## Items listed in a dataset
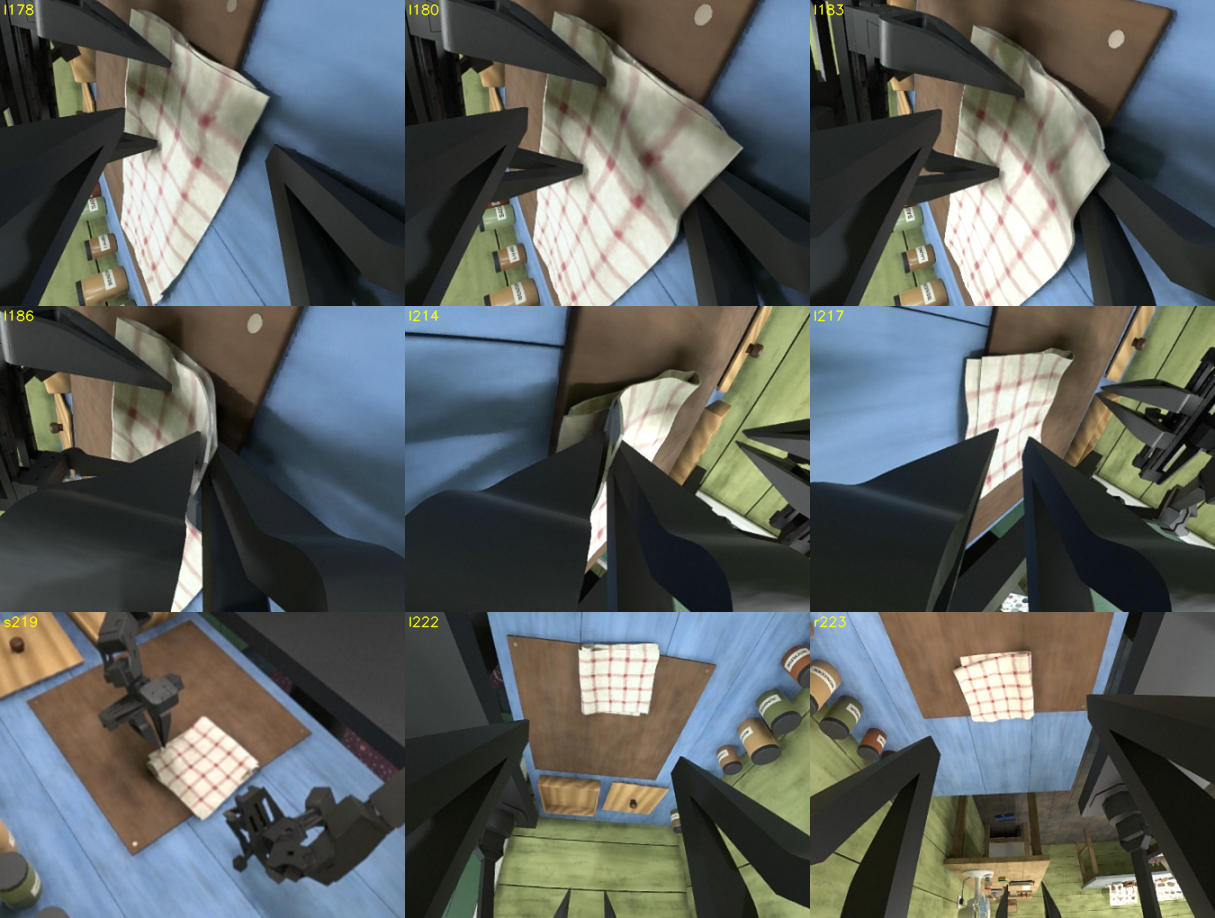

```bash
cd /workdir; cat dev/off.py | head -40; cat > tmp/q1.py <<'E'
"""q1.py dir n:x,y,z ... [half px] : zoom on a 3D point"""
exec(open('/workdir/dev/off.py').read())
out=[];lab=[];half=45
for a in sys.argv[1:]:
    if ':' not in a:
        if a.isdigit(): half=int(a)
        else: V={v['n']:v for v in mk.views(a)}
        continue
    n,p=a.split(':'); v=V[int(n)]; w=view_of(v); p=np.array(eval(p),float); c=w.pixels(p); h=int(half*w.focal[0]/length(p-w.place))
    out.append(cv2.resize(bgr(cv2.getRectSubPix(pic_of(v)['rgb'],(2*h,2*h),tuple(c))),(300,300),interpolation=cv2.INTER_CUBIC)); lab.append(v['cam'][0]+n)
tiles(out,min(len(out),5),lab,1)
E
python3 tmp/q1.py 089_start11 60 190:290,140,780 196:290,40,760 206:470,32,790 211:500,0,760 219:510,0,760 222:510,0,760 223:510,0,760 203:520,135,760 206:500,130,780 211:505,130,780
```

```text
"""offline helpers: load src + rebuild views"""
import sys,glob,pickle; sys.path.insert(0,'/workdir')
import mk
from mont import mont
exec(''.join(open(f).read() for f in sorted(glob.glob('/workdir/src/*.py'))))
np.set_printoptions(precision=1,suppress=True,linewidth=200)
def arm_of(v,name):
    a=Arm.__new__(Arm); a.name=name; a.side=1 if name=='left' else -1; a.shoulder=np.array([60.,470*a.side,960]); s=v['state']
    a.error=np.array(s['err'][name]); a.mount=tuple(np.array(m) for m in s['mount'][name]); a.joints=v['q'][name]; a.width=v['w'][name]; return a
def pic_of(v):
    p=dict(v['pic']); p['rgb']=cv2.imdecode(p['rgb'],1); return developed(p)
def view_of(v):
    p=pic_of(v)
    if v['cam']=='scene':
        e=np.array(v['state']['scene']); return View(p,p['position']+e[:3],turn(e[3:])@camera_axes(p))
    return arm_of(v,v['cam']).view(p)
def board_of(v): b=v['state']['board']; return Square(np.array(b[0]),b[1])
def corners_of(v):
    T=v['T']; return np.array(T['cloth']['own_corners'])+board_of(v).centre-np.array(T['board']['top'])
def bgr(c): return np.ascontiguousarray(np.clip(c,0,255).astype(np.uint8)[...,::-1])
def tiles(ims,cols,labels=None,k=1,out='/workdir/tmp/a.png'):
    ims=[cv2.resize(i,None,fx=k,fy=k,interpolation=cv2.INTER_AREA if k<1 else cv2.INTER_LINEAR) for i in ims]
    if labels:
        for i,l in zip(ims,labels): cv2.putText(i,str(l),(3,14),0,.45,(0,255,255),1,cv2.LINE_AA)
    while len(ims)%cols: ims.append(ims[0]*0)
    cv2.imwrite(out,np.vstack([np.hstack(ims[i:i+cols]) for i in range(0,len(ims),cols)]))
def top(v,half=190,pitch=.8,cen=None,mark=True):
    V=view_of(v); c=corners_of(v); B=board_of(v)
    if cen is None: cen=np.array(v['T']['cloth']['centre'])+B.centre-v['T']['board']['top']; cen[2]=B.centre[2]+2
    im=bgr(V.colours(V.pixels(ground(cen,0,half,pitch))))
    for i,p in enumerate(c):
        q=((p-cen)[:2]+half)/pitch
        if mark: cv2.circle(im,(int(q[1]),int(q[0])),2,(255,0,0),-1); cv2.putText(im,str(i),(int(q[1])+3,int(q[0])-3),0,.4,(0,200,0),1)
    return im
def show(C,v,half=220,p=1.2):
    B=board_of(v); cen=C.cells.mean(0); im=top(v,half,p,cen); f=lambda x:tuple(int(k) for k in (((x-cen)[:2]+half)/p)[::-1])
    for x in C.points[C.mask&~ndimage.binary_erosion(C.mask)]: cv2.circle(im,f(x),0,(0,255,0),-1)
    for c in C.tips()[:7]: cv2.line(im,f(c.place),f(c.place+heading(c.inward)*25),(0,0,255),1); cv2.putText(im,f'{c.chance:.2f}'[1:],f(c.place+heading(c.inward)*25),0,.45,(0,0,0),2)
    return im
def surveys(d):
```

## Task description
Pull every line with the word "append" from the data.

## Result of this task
    out.append(cv2.resize(bgr(cv2.getRectSubPix(pic_of(v)['rgb'],(2*h,2*h),tuple(c))),(300,300),interpolation=cv2.INTER_CUBIC)); lab.append(v['cam'][0]+n)
    while len(ims)%cols: ims.append(ims[0]*0)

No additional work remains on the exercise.